Brando’s gesture was brave. But the real heroes of Hollywood were those who had earlier refused to testify, or to name others, when questioned by the notorious Un-American Activities Committee in a witch hunt we know as McCarthyism. This committee, set up in 1937, began investigating alleged communists in Hollywood in 1947. Ten of those accused – Herbert Biberman, Lester Cole, Albert Maltz, Adrian Scott, Samuel Ornitz, Dalton Trumbo, Edward Dmytryk, Ring Lardner Jr., John Howard Lawson and Alvah Bessie – refused to answer any questions. Known as the Hollywood Ten, they were found guilty of contempt of Congress and each was sentenced to between six and twelve months in prison.

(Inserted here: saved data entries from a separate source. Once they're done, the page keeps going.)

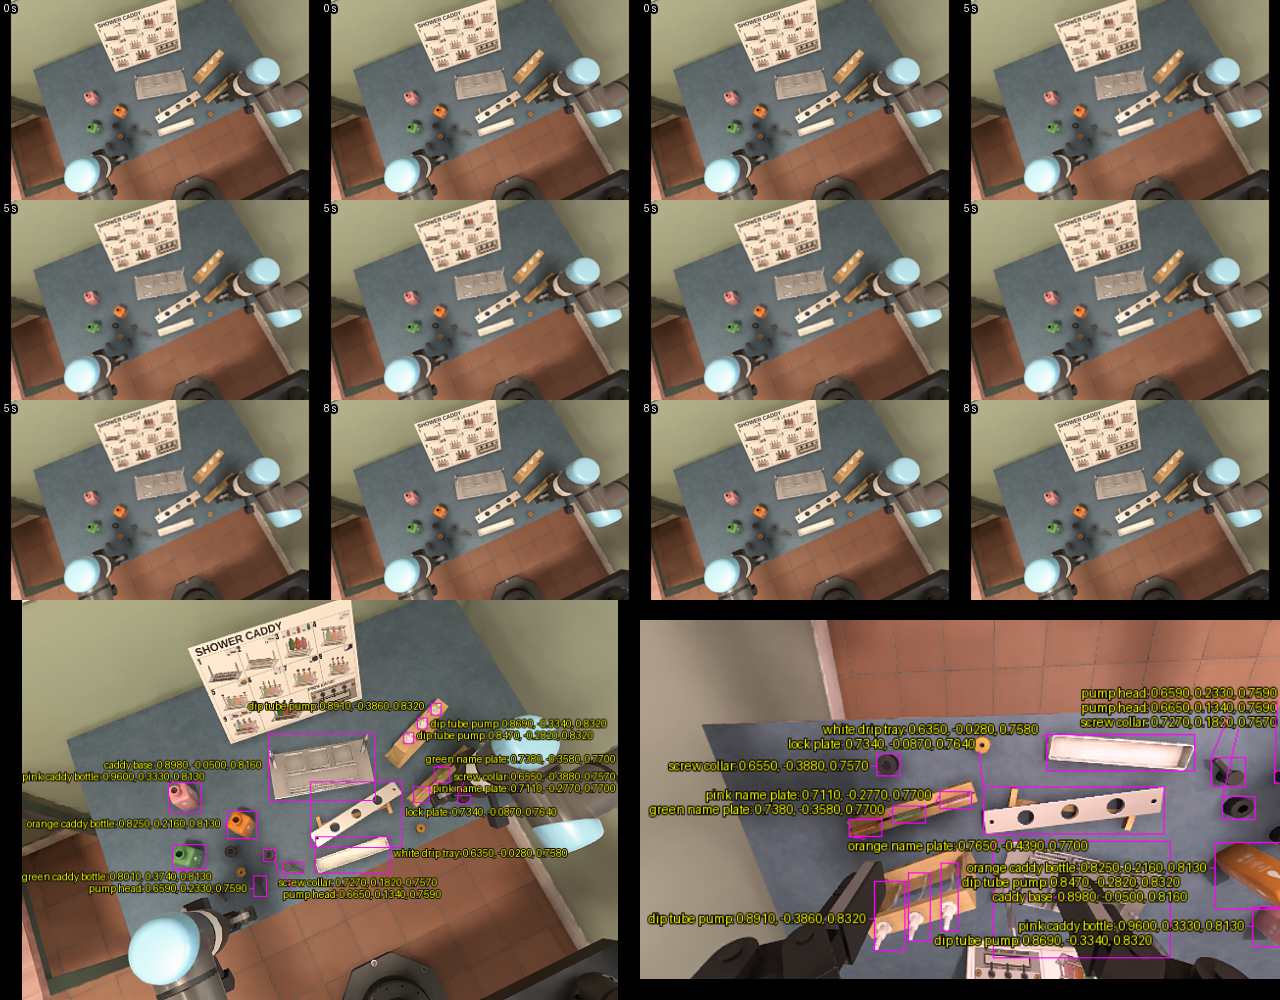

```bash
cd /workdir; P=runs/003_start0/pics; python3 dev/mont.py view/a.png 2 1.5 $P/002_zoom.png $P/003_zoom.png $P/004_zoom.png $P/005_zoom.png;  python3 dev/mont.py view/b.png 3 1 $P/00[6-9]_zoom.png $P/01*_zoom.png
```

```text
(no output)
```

Not everyone was so courageous. Elia Kazan, the director of A Streetcar Named Desire, amongst the early films that made Marlon Brando a superstar, cooperated with the committee and named his former comrades. This earned him widespread revulsion. Out of that guilt came his best-known film, On the Waterfront, about a heroic youngster who refuses to stay silent and dares to “name names.” The screenplay is credited to Budd Schulberg, who, like Kazan, also appeared before the committee and ratted on former comrades. Interestingly, the original screenplay of the film was written by the playwright Arthur Miller, who was also summoned by the committee and refused to name names. In all, over 320 Hollywood artistes – including Lillian Hellman, Dashiell Hammett, Clifford Odets, Larry Parks, Louis Untermeyer, Arthur Miller, Pete Seeger, John Garfield, Howard Da Silva and Richard Wright – were questioned, found guilty, blacklisted, and prevented from working for various lengths of time. Some found their careers entirely ruined.

Today, as we acknowledge Shah Rukh Khan’s principled stand, it is useful to remind ourselves that others had fought fiercer battles in tougher conditions at far greater personal cost. Golden or otherwise, a cage is a cage, meant to be broken out of.